The slithering sound continued. He ran and ran, always thinking he was almost upon the Monster, only to see its shimmer yet a little further off—until suddenly a silver swirl right in front of him made him stop in his tracks.

Alex had nearly run into one of the Monster's enormous wings, and now, with a rushing, rustling sound, it turned to face him. Its sinuous form, defined by silver ripples as it moved, like moonlight on a black lake, loomed over him. Waves of longing flowed into Alex from its strange, wonderful eyes.

Alex swallowed in a dry throat. Holding Heavy out in front of him, he stepped even closer and said: "Hello, Monster. I'm Alex Hollow." He swallowed again. "I brought you a very good present. His name is Heavy."

The monster stretched out its long neck; Alex shivered as its shining face came within feet of him. He held the stuffie higher. "Here. It's for you."

The monster sniffed the stuffie, like a cat sniffing a stranger's hand.

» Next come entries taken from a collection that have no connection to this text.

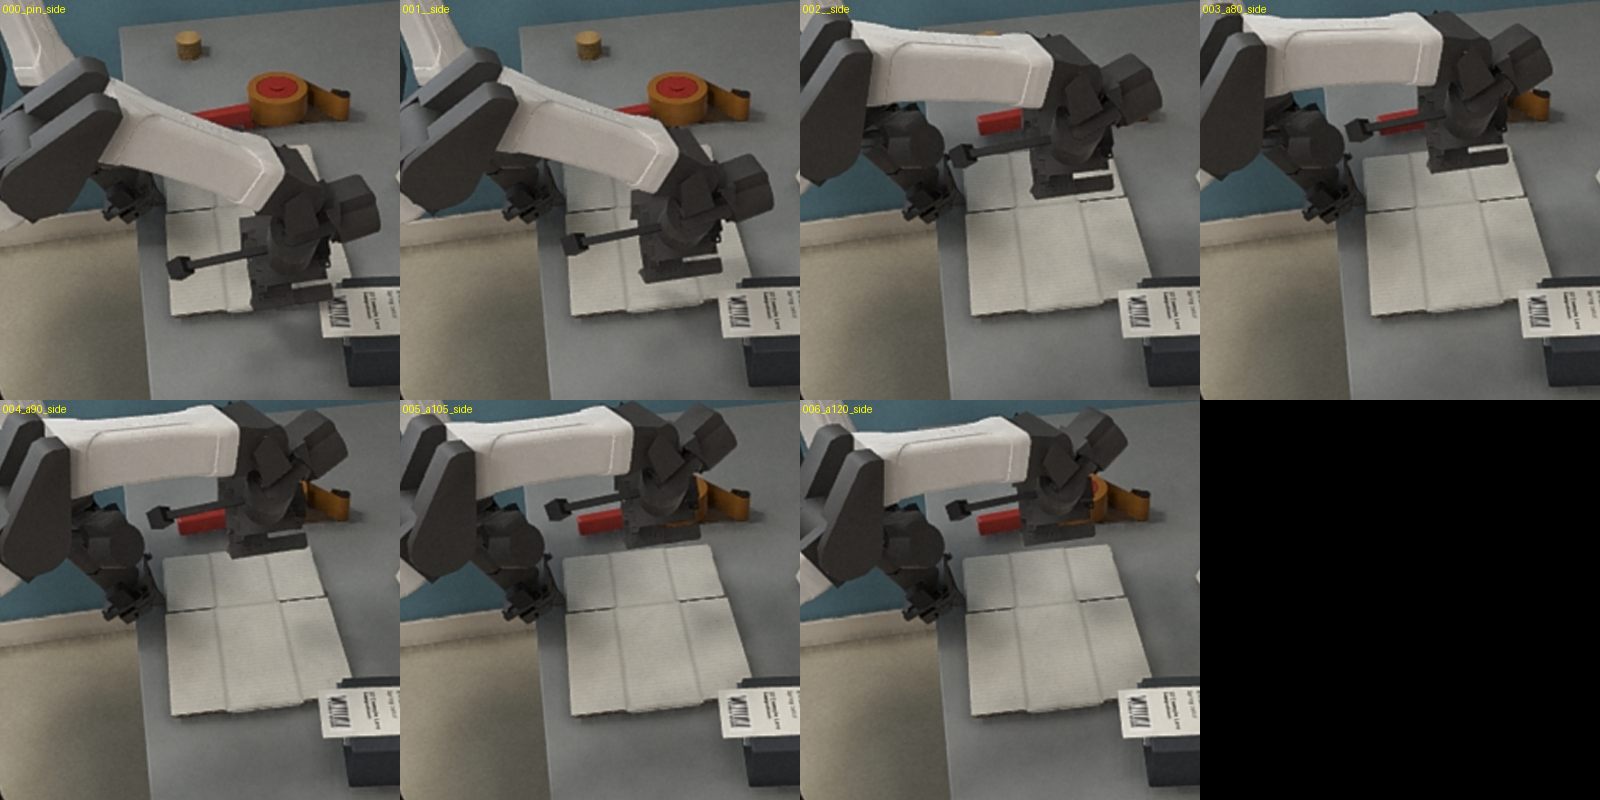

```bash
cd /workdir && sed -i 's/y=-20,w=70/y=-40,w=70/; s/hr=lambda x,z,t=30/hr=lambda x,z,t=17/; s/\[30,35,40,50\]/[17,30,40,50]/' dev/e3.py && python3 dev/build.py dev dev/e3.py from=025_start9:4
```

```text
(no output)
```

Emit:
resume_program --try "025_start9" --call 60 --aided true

Its eyes narrowed. It reared its head back and opened its mouth—see-through, needle-sharp teeth caught the starlight—and with a hiss it released a tongue of silver flame.

Alex let go of Heavy just in time. The weird fire engulfed the stuffy; it burst into fragments of fluff. The fluff never reached the ground, but flared into pinpoints of silvery light and dissolved to nothing. What Alex felt was not heat, but a coldness that burned. He was frozen, rooted to the ground, and dumb.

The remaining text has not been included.